Vortigern_red said:
I do not get the impression that they think its bad to have a GPU benchmark, they are just upset (as are people on this and aces forum) that it does not fit in with the above statement " extremely accurate overview of your system?s current gaming performance."
Bah, they're bringing it up because of all the hub-bub regarding nVidia/FM at the moment and know it'll create quite a stir and attract a lot more hits. That is WHY they wrote it it, as certainly any reviewer worth a damn knows what the benchmarks show. (And if they were
actually concerned, they would annotate said benchmark accordingly in their reviews. Some do.)
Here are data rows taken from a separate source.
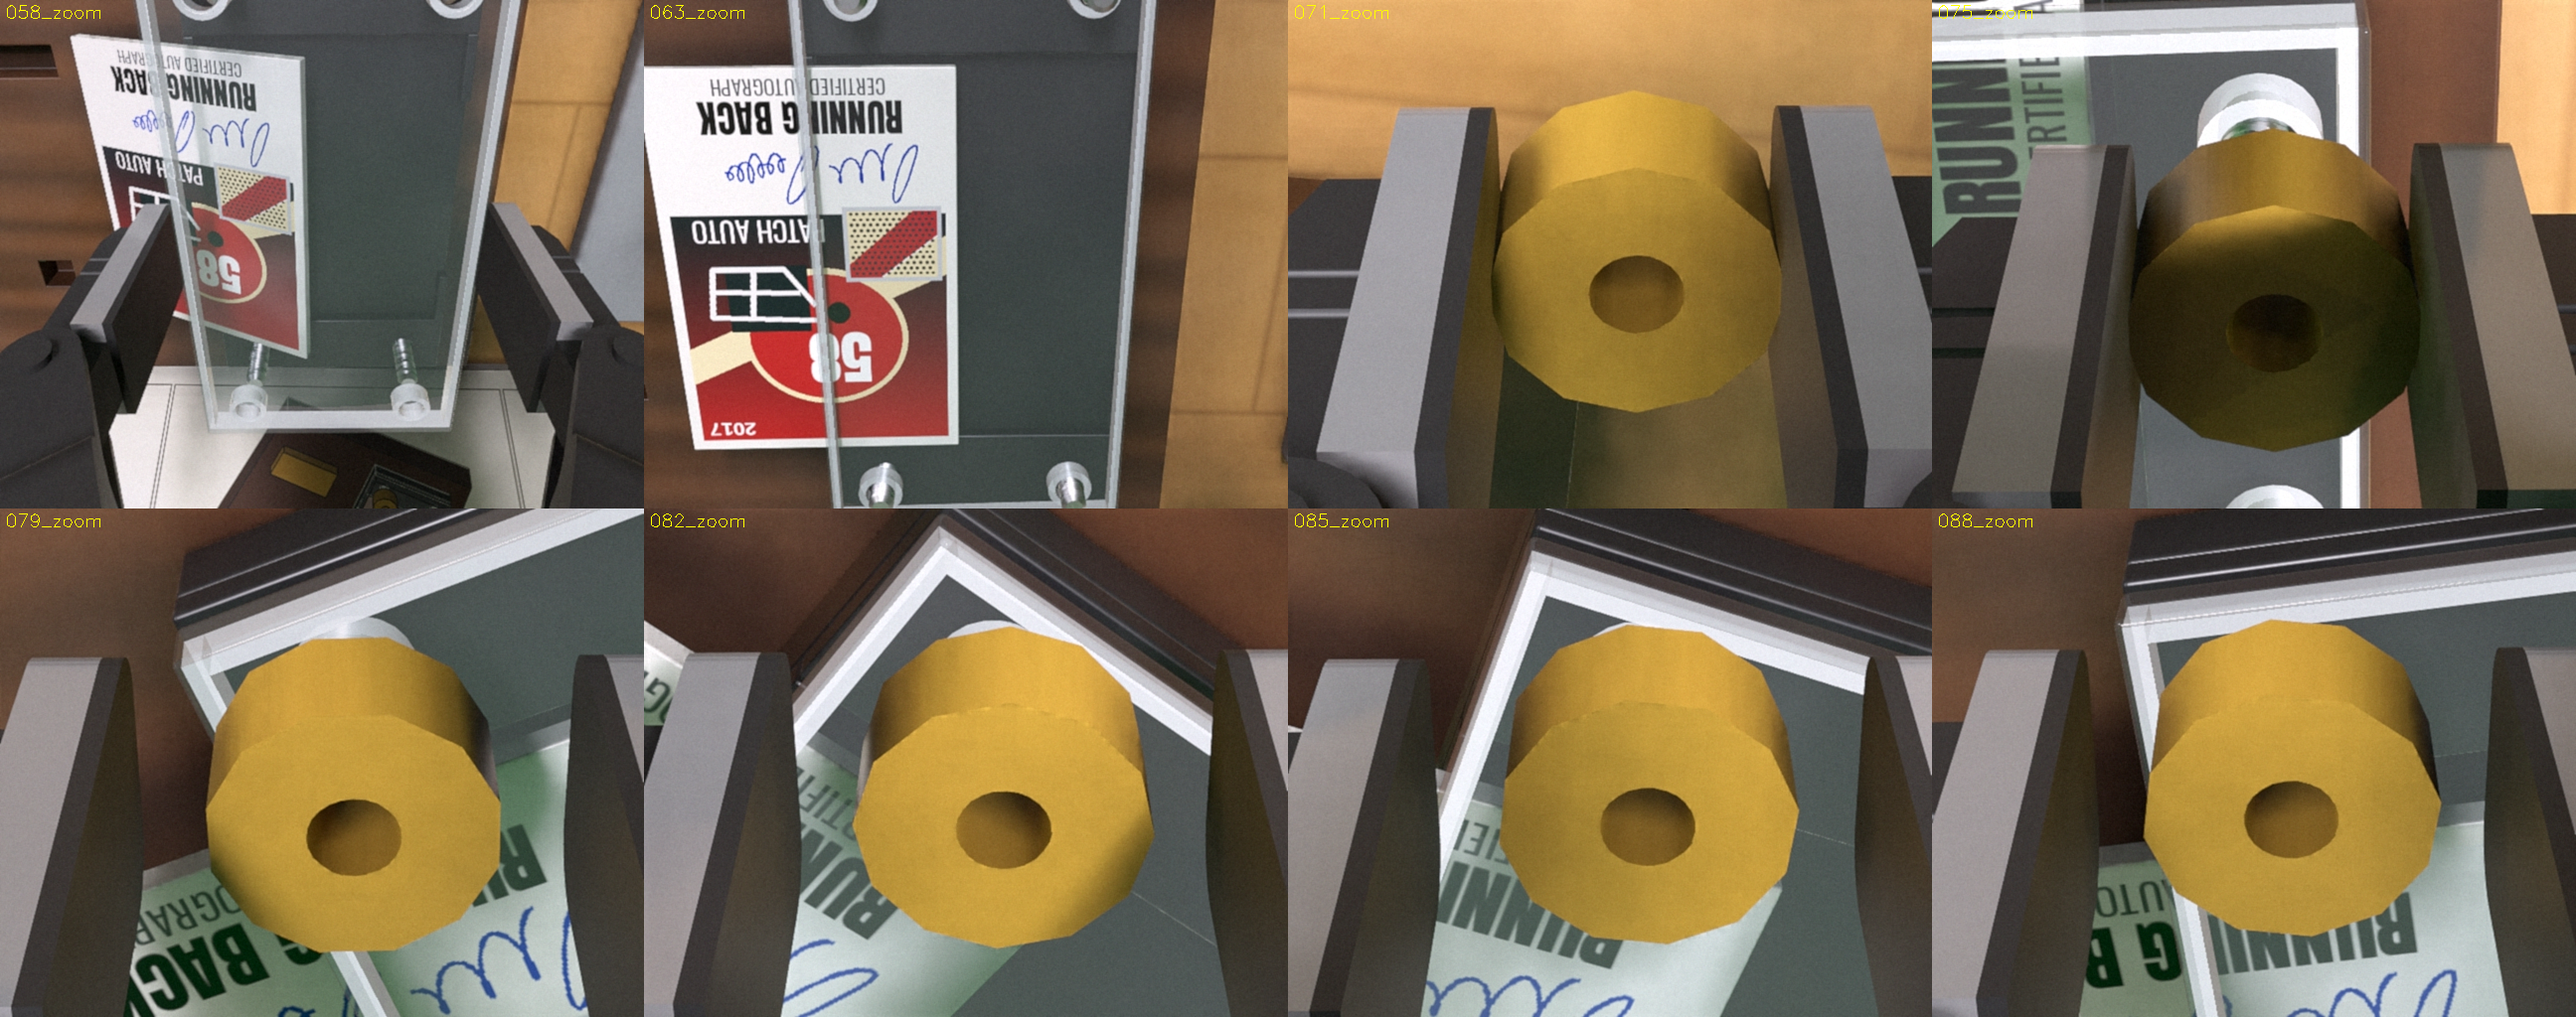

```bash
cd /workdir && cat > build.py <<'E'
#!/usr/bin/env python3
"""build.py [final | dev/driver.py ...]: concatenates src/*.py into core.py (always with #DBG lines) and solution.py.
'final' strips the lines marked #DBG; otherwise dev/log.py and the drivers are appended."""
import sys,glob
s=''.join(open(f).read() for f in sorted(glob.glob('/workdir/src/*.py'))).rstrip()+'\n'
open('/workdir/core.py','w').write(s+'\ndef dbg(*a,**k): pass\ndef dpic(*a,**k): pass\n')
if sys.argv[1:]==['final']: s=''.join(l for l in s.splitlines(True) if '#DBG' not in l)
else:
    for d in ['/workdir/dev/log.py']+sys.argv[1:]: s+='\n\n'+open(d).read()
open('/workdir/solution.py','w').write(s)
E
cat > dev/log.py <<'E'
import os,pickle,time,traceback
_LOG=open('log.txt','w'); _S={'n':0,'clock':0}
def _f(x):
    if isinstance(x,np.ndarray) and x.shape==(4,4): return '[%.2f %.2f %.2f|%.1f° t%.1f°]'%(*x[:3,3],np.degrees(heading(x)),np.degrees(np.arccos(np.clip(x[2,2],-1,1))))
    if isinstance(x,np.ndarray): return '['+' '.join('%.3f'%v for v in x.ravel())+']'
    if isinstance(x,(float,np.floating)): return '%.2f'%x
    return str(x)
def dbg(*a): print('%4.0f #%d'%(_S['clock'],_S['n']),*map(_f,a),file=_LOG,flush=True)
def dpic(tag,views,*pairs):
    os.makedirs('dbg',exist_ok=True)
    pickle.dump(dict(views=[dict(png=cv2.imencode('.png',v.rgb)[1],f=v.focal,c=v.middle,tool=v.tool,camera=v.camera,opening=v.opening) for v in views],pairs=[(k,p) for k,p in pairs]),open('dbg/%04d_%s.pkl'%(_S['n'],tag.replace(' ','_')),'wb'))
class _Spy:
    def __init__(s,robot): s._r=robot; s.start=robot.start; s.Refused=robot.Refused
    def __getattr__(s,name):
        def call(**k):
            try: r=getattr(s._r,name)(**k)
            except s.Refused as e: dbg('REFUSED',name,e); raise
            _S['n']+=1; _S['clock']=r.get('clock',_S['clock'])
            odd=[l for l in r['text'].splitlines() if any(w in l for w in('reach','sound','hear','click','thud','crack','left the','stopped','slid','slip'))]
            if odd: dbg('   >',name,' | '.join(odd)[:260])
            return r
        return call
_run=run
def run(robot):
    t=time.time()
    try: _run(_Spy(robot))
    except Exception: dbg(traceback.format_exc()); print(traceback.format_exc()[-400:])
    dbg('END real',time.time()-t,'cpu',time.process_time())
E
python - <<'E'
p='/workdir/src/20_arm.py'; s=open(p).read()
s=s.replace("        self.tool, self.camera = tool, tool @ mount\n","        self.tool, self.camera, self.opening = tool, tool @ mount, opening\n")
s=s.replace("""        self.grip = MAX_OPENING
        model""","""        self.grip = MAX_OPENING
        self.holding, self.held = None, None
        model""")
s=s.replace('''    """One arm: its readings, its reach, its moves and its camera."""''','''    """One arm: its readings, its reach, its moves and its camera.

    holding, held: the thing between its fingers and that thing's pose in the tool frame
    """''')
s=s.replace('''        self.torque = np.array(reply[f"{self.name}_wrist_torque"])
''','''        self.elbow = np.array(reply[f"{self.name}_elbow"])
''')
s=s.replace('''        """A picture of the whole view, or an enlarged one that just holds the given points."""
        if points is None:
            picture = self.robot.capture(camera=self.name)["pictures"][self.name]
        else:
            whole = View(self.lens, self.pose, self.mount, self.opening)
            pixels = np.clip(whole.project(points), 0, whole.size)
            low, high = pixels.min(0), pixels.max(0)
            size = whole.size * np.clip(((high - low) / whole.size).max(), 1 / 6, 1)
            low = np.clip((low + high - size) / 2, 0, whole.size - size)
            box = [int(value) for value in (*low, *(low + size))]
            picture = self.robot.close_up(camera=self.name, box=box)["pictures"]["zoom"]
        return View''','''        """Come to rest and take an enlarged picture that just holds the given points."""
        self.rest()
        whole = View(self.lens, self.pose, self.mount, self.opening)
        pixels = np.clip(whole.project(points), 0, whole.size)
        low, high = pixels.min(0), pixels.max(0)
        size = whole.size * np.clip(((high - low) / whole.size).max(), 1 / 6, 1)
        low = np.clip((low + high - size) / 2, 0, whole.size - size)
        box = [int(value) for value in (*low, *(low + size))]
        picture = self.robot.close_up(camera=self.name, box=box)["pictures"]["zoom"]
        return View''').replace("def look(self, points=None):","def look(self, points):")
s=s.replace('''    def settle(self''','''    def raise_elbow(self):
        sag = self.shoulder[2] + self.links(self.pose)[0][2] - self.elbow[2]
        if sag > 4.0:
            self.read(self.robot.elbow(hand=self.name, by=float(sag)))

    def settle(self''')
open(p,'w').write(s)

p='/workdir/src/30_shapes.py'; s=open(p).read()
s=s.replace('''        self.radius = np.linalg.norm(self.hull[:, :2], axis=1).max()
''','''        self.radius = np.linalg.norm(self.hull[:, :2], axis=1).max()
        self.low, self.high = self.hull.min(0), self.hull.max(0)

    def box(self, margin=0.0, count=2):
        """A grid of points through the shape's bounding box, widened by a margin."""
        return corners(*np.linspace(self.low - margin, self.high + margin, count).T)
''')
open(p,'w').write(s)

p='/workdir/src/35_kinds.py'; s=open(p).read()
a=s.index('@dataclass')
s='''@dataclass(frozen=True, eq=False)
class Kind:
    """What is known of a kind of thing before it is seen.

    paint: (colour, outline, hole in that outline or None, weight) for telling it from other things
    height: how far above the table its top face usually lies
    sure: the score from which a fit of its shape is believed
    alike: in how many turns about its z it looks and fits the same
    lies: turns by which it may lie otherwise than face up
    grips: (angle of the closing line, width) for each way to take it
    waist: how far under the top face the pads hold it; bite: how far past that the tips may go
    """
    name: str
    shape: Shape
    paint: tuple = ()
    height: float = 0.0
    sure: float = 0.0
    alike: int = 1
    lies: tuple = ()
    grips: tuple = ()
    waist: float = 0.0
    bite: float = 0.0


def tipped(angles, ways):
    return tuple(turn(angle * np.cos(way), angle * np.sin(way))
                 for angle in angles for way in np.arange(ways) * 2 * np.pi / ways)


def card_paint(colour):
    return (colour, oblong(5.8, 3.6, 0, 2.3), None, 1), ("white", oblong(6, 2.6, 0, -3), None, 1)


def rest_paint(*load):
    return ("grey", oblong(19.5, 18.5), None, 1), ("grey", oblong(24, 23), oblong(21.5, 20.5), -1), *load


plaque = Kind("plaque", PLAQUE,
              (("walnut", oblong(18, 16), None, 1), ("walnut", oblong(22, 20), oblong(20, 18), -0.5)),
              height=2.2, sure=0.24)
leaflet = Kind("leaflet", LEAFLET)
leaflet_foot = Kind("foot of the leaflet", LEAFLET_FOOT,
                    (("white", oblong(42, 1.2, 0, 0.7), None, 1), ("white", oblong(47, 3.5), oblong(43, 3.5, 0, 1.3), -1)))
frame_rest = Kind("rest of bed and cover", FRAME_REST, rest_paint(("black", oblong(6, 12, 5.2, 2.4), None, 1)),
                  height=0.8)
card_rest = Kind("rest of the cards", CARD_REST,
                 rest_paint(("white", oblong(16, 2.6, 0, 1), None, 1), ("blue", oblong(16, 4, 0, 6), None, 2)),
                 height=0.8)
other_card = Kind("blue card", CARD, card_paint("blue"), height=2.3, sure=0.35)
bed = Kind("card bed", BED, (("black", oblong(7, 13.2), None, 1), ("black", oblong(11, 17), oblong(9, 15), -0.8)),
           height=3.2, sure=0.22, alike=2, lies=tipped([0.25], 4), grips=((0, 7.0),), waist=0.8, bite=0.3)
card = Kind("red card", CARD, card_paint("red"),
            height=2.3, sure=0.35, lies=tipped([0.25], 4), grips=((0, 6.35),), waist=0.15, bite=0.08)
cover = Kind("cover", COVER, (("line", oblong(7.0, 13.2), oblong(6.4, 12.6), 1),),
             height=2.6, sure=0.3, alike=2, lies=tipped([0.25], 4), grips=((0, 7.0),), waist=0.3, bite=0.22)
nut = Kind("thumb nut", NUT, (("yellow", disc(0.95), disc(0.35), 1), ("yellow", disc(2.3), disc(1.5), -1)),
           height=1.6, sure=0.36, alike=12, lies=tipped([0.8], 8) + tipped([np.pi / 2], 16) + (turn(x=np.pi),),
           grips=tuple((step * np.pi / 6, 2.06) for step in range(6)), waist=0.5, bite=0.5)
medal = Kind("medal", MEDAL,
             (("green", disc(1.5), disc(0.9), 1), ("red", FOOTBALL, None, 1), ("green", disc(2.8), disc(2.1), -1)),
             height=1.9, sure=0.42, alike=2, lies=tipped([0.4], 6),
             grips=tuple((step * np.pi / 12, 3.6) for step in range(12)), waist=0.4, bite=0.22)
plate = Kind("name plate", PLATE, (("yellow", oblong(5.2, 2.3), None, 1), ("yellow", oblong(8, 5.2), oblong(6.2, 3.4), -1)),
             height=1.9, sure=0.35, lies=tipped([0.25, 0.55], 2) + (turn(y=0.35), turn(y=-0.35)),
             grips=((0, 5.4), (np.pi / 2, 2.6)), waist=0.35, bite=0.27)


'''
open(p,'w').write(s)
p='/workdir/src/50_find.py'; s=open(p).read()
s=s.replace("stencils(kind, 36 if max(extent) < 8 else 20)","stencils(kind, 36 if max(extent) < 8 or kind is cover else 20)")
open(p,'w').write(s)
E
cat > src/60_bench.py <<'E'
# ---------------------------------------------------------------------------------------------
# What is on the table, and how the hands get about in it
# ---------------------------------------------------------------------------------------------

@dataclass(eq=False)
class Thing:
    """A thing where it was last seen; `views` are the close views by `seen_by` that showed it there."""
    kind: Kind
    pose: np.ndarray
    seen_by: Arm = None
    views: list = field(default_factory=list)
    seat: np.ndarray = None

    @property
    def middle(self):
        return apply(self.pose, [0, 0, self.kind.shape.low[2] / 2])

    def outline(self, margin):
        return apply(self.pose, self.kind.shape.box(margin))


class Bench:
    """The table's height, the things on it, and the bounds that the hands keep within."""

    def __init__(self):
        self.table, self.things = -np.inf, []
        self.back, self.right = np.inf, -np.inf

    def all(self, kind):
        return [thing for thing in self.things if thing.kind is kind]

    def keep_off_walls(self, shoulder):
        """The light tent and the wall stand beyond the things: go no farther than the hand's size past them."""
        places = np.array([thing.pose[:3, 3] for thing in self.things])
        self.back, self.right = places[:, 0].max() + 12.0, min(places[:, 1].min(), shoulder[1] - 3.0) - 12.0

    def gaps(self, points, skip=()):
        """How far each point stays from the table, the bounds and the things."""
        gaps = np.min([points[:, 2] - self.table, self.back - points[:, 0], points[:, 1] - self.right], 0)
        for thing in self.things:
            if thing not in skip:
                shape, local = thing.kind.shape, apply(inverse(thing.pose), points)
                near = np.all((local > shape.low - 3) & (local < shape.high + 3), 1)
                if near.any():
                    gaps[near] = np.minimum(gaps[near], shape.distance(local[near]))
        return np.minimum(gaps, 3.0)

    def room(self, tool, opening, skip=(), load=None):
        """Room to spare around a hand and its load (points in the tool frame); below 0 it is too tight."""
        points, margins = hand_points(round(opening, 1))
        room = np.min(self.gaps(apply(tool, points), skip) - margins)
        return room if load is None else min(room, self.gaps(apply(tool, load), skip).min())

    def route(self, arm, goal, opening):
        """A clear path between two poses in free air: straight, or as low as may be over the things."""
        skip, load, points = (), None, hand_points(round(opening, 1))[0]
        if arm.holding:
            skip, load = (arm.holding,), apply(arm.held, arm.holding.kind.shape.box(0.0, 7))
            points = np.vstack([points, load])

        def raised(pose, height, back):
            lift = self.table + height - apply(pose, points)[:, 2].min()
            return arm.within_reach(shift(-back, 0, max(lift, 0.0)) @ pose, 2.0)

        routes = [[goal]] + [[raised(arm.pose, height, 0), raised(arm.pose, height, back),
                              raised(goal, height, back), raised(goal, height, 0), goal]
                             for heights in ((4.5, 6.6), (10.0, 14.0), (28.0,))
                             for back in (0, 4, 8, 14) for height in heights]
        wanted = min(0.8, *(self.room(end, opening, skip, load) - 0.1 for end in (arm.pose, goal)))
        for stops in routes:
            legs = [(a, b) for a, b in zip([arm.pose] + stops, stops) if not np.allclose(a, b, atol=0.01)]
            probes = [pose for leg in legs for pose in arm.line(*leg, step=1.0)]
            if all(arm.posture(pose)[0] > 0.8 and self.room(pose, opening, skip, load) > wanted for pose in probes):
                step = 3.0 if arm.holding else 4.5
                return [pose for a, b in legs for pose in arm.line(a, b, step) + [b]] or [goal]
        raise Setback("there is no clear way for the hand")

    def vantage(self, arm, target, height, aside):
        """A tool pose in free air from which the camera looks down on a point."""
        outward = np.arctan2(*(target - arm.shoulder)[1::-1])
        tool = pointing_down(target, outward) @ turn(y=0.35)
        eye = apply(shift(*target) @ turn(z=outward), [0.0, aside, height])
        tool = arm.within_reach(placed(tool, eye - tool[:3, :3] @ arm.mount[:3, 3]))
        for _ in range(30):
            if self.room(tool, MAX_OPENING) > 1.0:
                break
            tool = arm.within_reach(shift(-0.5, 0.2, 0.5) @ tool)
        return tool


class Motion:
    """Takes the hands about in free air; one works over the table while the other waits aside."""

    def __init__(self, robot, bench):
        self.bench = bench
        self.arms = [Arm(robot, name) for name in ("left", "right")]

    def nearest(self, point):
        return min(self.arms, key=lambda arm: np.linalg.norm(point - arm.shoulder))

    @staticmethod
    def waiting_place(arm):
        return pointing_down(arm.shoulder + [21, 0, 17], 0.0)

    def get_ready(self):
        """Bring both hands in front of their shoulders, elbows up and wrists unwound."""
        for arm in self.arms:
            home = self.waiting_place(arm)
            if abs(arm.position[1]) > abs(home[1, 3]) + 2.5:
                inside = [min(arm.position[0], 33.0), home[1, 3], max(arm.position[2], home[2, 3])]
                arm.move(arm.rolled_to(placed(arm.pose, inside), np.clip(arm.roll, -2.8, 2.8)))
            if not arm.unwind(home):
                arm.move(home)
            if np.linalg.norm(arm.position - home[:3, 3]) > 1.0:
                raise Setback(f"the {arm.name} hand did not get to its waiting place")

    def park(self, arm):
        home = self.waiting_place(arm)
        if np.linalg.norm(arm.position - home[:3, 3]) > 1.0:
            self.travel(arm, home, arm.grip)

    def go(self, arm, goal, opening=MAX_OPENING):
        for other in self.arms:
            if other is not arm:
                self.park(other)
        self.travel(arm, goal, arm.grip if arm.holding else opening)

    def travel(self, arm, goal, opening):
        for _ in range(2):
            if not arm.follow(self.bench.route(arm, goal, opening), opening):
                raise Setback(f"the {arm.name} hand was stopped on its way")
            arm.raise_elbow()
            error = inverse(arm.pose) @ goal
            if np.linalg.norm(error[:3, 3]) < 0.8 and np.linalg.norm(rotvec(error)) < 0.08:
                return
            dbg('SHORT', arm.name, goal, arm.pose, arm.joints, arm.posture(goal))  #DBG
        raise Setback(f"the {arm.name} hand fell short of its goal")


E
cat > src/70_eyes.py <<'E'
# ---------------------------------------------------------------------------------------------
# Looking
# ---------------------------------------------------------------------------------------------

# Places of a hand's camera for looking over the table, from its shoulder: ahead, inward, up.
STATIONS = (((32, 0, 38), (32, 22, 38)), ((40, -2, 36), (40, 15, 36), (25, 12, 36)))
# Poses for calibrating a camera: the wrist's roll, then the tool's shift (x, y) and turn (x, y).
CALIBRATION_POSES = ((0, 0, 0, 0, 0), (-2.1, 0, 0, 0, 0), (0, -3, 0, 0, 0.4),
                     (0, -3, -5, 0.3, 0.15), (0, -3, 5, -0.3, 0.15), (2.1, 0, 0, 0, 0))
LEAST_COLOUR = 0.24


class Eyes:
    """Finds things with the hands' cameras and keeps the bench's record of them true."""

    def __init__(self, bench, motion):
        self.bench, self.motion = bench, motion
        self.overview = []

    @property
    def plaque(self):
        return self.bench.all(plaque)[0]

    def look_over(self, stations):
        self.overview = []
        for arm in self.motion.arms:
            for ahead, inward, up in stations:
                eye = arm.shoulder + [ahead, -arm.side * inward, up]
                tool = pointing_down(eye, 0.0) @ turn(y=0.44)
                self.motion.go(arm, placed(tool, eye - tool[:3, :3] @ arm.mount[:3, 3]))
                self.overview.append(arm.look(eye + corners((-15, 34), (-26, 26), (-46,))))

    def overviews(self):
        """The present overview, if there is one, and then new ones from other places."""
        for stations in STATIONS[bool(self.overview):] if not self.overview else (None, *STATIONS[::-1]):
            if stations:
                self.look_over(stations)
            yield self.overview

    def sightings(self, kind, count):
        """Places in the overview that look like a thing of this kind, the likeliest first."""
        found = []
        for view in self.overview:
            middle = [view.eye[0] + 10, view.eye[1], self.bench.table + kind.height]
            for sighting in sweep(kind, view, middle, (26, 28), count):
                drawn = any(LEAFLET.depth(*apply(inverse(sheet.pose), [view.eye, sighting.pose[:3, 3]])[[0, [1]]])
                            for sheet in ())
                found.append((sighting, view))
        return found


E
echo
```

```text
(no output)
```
Does it have applicability? Sure, but certainly there's no hidden menace behind it, and they show less than they figure. 2003 has plenty of processor legacy, as test one shows to the extreme, and 2 and 3 to lesser degrees. This, of course, is factored in at the final score as well, which is why the 350/9700 and 2.8/9600 equal out. CPU is obviously a factor, just not the weighted factor.
The testing looks very slapdashed and hurried, and should have been much more in-depth to come up with better results. First off, the inclusion of the 8500 is rather a red herring, since FM would not recommend you use 2003 to benchmark that card anyway; I would much rather have seen the broadest scale they could offer in just the DX9 cards (say a 256MB 9800 Pro, a 9700 Pro, and 9600 non-pro which is a smaller scale, but fit within the designs and recommendations of the benchmark), and have each card compared across all the systems, with the ones they wanted to highlighted, but enabling viewers to follow all the trends. Also, they mention a point regarding the Gunmetal bench vs. the heavier DX9 tests in 2003, but fail to point out the disrepeny in Gunmetal itself, where a "GPU-limited" test has two wildly different GPU's scoring the same between 350 and 1.4Ghz CPUs, and that it shows only slightly more increase between the 2.8/9600 and 1.4/9700. Quite obviously both tests are not wholly GPU-limited, and have different methodologies that show some similarities and some differences.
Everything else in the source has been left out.